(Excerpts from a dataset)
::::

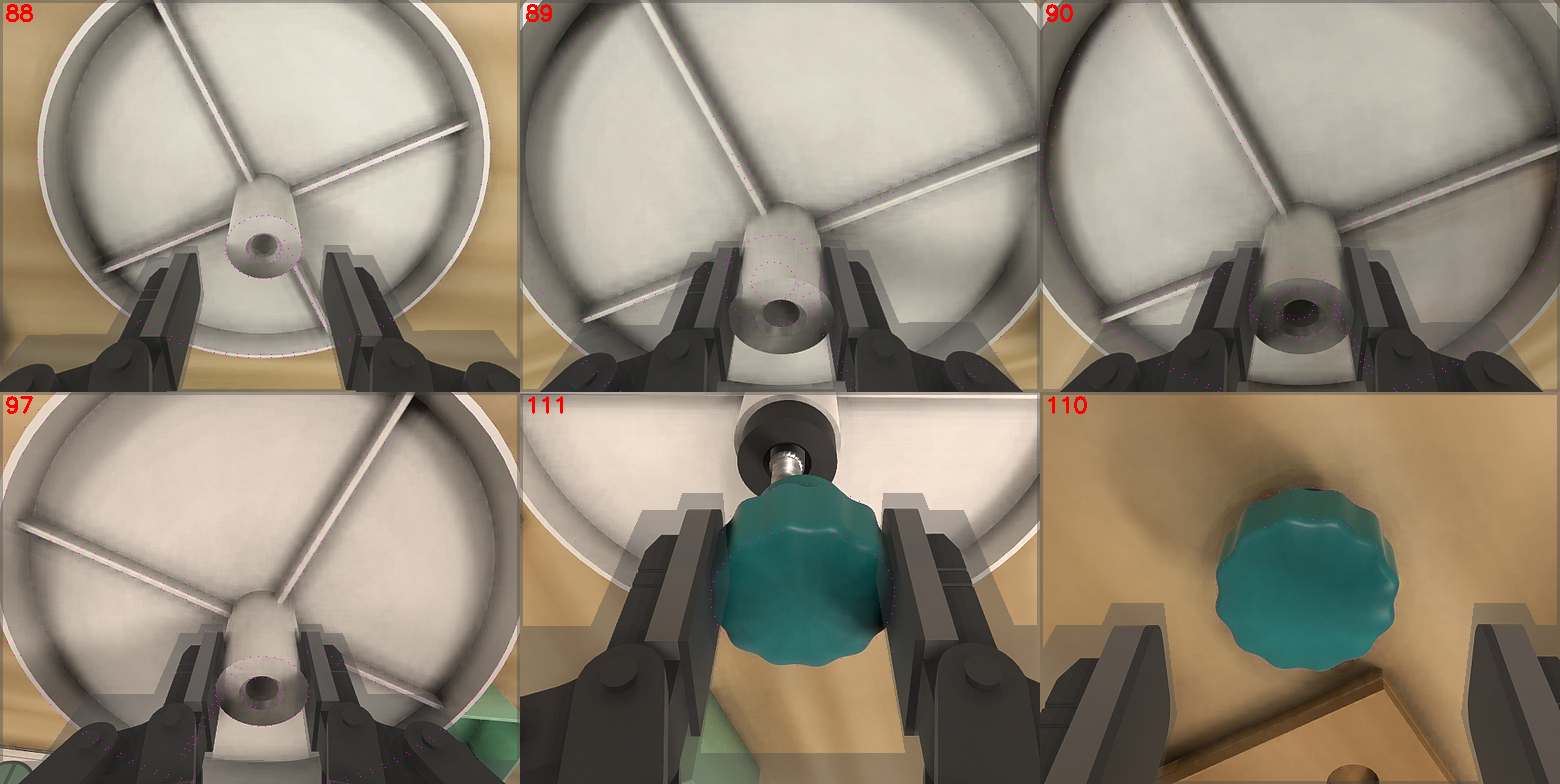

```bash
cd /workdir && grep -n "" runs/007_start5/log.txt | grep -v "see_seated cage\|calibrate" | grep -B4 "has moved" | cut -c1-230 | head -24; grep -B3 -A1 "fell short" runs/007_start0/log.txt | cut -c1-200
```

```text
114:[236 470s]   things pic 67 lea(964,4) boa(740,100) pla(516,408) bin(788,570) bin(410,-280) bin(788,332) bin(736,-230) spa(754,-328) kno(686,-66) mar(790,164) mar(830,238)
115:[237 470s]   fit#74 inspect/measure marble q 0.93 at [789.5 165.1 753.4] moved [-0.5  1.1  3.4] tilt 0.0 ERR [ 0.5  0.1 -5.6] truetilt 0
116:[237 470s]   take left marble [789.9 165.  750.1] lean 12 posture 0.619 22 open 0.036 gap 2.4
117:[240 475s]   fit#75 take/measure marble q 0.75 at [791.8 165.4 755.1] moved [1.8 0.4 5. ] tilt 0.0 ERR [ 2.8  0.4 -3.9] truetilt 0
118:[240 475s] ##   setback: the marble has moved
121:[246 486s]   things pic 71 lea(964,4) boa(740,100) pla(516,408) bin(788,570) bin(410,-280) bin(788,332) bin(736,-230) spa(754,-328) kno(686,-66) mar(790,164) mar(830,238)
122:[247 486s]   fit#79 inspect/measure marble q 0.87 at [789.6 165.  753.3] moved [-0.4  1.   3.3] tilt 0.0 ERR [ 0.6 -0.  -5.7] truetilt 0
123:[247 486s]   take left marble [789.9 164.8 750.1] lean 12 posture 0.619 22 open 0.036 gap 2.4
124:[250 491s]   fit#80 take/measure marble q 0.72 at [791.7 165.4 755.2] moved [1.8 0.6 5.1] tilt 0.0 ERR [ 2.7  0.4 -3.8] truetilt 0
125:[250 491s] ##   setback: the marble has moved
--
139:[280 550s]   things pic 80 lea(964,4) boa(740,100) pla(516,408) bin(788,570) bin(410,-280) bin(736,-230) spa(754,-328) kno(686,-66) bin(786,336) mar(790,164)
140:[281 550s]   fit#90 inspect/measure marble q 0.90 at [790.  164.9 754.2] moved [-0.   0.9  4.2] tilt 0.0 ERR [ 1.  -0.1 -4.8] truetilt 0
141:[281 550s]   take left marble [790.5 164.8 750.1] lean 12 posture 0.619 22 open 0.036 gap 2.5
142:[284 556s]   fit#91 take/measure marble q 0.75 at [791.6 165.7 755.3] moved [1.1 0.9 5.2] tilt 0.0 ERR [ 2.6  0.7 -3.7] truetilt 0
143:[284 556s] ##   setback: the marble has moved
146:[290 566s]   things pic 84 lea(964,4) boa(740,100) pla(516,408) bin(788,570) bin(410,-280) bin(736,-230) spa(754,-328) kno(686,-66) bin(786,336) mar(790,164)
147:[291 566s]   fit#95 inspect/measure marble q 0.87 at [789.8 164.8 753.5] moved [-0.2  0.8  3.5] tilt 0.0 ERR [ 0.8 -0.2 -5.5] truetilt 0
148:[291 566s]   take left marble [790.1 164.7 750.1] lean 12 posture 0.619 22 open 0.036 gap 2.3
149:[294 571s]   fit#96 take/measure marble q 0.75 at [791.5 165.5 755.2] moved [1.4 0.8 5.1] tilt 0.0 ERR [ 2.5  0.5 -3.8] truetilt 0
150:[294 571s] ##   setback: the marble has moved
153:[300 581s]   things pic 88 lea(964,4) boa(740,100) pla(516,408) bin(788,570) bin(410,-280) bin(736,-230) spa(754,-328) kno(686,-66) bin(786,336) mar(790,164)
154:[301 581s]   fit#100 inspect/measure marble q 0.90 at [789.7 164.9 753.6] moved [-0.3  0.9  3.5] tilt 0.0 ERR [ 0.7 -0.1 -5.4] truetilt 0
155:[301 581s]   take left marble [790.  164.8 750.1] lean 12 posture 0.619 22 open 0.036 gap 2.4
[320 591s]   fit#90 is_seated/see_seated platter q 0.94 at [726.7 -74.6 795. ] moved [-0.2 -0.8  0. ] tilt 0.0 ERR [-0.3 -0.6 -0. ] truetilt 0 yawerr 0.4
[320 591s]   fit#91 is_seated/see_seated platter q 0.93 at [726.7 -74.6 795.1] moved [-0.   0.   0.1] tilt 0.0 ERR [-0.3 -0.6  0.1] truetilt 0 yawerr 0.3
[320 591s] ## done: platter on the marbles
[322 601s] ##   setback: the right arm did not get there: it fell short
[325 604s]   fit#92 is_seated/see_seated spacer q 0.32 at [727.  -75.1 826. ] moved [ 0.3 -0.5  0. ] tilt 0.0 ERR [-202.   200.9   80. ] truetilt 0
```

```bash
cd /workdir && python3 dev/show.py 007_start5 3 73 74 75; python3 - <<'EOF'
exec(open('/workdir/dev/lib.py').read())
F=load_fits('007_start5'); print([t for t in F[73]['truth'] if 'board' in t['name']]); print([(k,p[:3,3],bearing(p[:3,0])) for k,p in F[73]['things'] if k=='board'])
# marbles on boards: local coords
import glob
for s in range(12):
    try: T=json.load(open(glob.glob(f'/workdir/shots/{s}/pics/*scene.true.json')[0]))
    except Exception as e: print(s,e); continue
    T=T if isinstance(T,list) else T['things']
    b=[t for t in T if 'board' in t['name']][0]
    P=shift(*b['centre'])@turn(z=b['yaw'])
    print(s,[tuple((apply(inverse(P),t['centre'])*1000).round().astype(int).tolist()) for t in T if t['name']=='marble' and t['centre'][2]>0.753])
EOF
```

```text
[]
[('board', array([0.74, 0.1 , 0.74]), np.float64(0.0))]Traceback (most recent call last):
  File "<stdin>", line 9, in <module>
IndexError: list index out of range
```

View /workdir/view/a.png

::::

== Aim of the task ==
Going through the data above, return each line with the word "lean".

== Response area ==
116:[237 470s]   take left marble [789.9 165.  750.1] lean 12 posture 0.619 22 open 0.036 gap 2.4
123:[247 486s]   take left marble [789.9 164.8 750.1] lean 12 posture 0.619 22 open 0.036 gap 2.4
141:[281 550s]   take left marble [790.5 164.8 750.1] lean 12 posture 0.619 22 open 0.036 gap 2.5
148:[291 566s]   take left marble [790.1 164.7 750.1] lean 12 posture 0.619 22 open 0.036 gap 2.3
155:[301 581s]   take left marble [790.  164.8 750.1] lean 12 posture 0.619 22 open 0.036 gap 2.4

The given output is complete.